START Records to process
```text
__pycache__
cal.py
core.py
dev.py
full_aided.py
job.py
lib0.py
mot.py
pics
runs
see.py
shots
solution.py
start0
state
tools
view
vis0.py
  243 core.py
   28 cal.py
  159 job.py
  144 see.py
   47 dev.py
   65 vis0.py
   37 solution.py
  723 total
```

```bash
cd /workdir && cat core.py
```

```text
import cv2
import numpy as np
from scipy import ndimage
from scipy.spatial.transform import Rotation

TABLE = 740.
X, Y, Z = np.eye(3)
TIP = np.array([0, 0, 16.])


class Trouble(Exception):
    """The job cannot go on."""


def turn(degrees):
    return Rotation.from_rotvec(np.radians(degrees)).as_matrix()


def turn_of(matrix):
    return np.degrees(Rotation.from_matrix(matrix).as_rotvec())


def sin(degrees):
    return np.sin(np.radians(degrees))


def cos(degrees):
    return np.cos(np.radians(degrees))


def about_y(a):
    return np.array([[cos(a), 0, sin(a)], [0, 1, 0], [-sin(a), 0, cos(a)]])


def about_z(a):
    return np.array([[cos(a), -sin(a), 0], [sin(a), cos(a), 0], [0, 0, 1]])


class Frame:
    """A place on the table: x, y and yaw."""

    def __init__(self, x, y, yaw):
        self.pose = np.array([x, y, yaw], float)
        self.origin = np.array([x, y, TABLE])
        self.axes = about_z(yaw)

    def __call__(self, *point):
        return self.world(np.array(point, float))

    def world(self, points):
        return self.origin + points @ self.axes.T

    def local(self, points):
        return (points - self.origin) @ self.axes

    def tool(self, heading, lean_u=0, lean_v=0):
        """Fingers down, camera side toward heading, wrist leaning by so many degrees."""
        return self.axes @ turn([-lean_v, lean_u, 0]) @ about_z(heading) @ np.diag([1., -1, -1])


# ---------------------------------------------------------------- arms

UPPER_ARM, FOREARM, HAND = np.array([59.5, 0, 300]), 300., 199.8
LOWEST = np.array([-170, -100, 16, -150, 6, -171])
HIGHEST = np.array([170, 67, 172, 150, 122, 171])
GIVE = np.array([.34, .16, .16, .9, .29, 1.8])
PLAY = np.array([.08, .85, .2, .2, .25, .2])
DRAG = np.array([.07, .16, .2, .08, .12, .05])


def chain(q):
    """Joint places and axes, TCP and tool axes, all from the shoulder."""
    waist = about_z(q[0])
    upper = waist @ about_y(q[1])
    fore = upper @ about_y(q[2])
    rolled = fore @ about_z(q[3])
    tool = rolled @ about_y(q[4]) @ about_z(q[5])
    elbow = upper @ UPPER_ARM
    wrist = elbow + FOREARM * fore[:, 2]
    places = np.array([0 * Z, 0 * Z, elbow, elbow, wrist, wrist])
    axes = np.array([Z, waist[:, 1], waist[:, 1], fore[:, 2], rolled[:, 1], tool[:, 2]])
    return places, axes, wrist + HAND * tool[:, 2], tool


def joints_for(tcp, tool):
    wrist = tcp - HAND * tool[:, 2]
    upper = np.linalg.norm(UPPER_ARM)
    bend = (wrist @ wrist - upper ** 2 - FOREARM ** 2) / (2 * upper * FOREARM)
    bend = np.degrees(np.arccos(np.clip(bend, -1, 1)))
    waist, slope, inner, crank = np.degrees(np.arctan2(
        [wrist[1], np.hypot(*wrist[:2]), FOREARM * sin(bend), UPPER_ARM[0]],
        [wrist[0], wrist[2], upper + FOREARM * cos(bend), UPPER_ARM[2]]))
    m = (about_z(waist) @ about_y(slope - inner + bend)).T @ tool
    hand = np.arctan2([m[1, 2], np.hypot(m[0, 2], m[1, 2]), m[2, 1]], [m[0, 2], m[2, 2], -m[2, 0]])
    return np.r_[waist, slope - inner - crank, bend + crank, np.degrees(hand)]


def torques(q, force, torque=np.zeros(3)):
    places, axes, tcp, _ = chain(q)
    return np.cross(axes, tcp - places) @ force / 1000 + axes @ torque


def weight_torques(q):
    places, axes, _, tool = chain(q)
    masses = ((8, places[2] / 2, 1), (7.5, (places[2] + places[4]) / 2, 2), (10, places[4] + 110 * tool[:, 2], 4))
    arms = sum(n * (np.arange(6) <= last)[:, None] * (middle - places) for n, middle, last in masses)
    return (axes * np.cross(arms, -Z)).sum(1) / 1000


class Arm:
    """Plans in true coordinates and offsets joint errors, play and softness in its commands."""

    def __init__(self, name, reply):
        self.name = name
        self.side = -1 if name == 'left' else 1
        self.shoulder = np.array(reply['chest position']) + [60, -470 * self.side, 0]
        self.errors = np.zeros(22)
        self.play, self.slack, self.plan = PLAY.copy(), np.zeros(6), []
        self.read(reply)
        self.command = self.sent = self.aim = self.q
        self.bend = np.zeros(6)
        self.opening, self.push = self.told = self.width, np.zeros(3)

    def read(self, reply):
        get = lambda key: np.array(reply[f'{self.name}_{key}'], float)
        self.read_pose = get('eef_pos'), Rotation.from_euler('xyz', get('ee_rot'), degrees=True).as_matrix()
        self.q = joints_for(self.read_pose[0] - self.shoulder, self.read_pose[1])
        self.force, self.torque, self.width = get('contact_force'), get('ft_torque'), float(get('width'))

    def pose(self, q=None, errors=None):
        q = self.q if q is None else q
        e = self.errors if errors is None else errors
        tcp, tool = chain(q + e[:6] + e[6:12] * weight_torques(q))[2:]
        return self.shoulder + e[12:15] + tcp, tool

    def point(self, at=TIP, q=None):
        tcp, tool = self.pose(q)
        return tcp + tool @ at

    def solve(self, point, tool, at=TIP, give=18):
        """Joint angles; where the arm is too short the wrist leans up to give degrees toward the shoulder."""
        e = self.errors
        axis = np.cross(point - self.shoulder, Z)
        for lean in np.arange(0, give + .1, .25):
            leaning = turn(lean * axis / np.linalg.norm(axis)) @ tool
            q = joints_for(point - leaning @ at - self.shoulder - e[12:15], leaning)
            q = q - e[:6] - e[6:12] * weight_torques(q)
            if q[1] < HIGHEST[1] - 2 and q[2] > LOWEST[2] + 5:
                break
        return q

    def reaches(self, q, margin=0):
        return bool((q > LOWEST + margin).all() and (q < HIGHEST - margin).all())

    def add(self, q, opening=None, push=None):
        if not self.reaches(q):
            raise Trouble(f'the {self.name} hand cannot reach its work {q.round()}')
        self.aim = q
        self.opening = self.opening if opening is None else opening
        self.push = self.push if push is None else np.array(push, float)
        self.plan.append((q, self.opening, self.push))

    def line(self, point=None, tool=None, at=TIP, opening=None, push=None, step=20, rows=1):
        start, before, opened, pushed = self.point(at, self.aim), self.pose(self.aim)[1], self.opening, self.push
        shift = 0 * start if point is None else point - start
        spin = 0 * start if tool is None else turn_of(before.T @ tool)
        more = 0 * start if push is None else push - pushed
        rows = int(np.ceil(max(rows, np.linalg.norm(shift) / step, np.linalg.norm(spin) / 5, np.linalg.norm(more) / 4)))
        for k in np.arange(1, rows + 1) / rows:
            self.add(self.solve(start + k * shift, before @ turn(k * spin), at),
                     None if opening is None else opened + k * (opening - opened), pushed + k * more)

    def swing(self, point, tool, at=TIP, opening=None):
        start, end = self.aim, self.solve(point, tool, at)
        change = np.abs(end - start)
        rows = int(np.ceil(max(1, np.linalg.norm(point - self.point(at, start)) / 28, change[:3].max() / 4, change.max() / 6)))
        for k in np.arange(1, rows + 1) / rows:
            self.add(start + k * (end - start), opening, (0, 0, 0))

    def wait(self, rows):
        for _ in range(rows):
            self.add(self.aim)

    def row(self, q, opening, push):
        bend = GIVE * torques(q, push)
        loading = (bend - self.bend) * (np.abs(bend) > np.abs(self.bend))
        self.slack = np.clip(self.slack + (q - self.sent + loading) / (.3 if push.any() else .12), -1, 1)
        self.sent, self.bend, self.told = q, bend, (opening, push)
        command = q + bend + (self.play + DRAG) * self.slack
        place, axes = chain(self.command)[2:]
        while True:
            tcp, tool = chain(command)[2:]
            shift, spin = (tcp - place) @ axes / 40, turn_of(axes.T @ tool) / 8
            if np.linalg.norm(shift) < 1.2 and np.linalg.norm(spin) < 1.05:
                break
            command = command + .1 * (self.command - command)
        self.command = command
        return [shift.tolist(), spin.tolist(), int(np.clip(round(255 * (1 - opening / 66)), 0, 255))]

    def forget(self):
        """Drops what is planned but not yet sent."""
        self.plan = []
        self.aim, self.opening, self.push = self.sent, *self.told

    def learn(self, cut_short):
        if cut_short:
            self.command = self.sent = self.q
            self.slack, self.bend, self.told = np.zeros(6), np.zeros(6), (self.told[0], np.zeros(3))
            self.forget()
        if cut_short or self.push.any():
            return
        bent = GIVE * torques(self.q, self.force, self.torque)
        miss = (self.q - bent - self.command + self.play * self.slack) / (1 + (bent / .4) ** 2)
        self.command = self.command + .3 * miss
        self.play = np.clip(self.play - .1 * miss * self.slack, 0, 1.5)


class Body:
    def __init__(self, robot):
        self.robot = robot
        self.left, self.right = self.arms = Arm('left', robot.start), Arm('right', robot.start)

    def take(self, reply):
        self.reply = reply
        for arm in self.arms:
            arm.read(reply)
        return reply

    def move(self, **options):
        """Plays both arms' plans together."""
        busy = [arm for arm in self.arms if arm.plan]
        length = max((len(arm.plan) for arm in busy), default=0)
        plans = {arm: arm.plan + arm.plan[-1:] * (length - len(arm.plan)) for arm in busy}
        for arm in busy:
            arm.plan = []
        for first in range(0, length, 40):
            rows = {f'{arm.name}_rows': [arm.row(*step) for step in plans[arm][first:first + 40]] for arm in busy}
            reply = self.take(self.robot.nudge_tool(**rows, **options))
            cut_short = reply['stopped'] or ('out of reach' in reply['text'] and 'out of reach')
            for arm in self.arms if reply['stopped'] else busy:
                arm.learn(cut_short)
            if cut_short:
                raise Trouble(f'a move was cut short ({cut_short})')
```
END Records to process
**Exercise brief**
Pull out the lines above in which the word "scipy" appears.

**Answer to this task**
from scipy import ndimage
from scipy.spatial.transform import Rotation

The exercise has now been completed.